This Month On The Homestead: Starting Fires, Baking Pies, and Celebrating a Birthday
November ushered in our first snowfall and the seasons replaced, exchanged and subsumed each other. I’m never quite ready for this transition, even though I know it’s coming, even though I love the snow. It’s hard for me to let go of my preferential feelings for fall.
By November 8th, we were in full winter regalia and nestled beneath the white blankets that’ll cloak the earth until spring.
There’s a relief that accompanies the first snowfall. We’re off the hook in the garden, there’s no more wood to spilt, nothing to harvest, nothing to pick or tend or weed, no grass to mow or fields to brush hog, no trails to clear, no culverts to repair. Permission to not do is granted by icy folds of white.
Welcome to my series documenting life on our 66-acre Vermont homestead, which we moved to in May 2016 from urban Cambridge, MA. Wondering about the financial aspects of rural life? Check out: City vs. Country: Which Is Cheaper? The Ultimate Cost Of Living Showdown as well as my monthly expense reports.
Food Preservation Tracker: Where Spreadsheets Meet Homesteading
Since snowfall limits our outside chores, Kidwoods and I headed down to the basement to catalogue and shelve all the food we’d preserved this summer and fall.
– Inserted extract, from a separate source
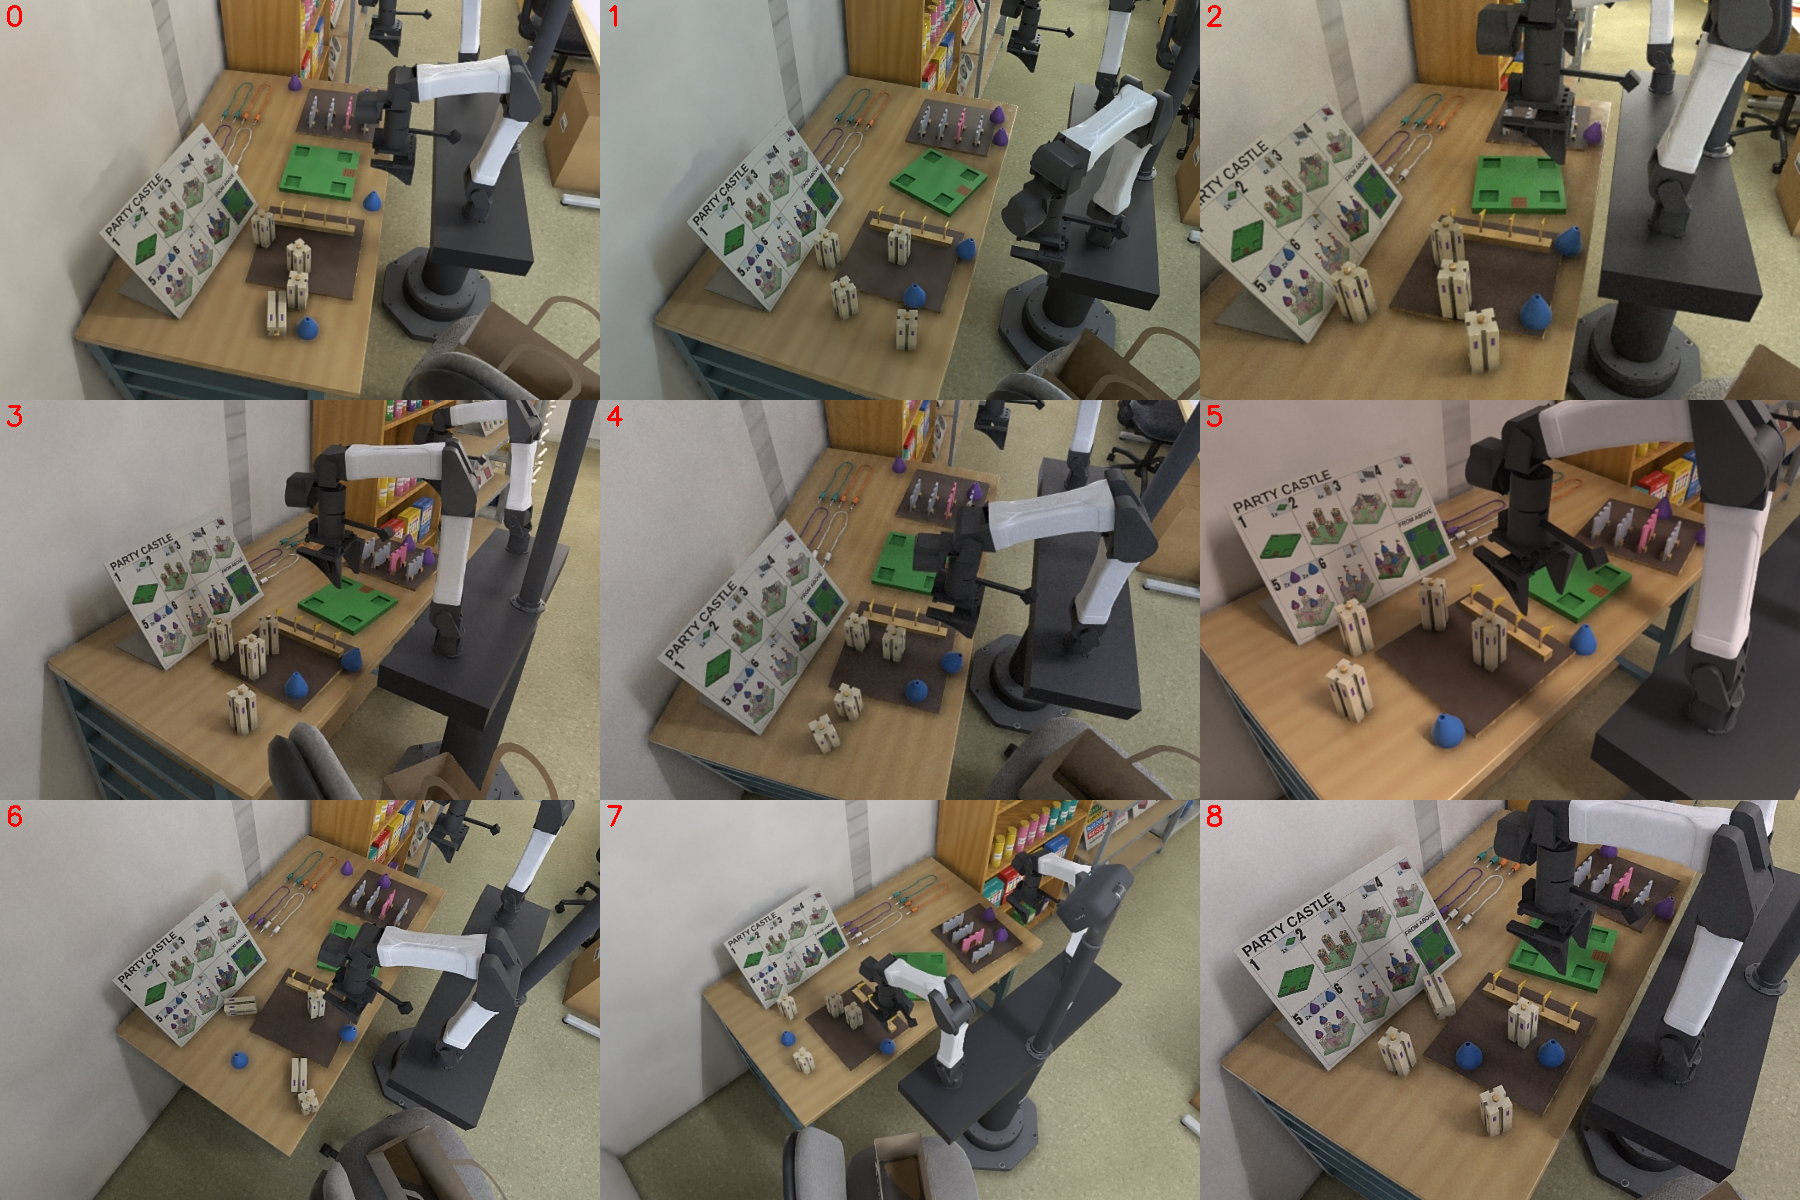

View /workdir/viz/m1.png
In years past, we shoved everything onto the shelves as we preserved it, which resulted in a jumble of pickles and apple butters and maple syrups all colliding in unknown quantities.
This year, I staged everything on the basement floor and then counted, documented, labeled and shelved in an orderly, regimented fashion. I made labels (out of masking tape–don’t be impressed) to indicate what’s in front and what’s behind on each shelf.
Mr. FW made two short shelves–on one of our basement shelving units–just the right height for canned foods. And on these two mini shelves, all our Mason jars sit. There’s nothing I love better than custom organization.
On a frugal note, I will note there’s no need to buy fancy storage or organization containers–I used the cardboard boxes the Mason jars came in and put masking tape on the sides. Totally functional with no extra expense. Another frugal note: I save cardboard boxes to reuse as storage/organization vessels so that I don’t have to buy plastic totes. Although I do buy plastic totes and bins from garage sales at steep discounts.
Being a ye olde homestead nerd, I created a spreadsheet to catalogue our preservation efforts this fall. Behold:
|Food||Total||Quantity Quarts||Quantity Pints||Quantity Half Pints||Year Canned||Season||Source|
|Apple Butter||10 quarts||1||15||6||2018 & 2019||Fall||Apples|
|Maple Syrup||9 quarts||9||0||0||2019||Spring||Maple sap|
|Apple Sauce||44 quarts||33||19||6||2019||Fall||Apples|
|Tomato Sauce||50 quarts||50||0||0||2019||Fall||Tomatoes|
Since we still have preserved foods leftover from last summer, I included those on the list to make it comprehensive. My goal is to figure out our annual consumption of the foods we grow and preserve. It takes a ton of time and effort to plant seeds, tend plants, harvest vegetables, and can them, so I want to get us as close to preserving our annual consumption as possible.
Although I just realized I forgot to include all the stuff I preserved and put in our freezer. So, uh, better luck next year? Here’s what’s in our freezer:
- Dried apples (of unknown quantity)
- Dried tomatoes (in an unknown amount)
- Blackberries (of an unknown total)
- Okra (not very many)
Then there’s the stuff we already ate:
- Blueberries (quite a few)
- Plums (more than last year although quantities are unknown since most were eaten by Kidwoods… )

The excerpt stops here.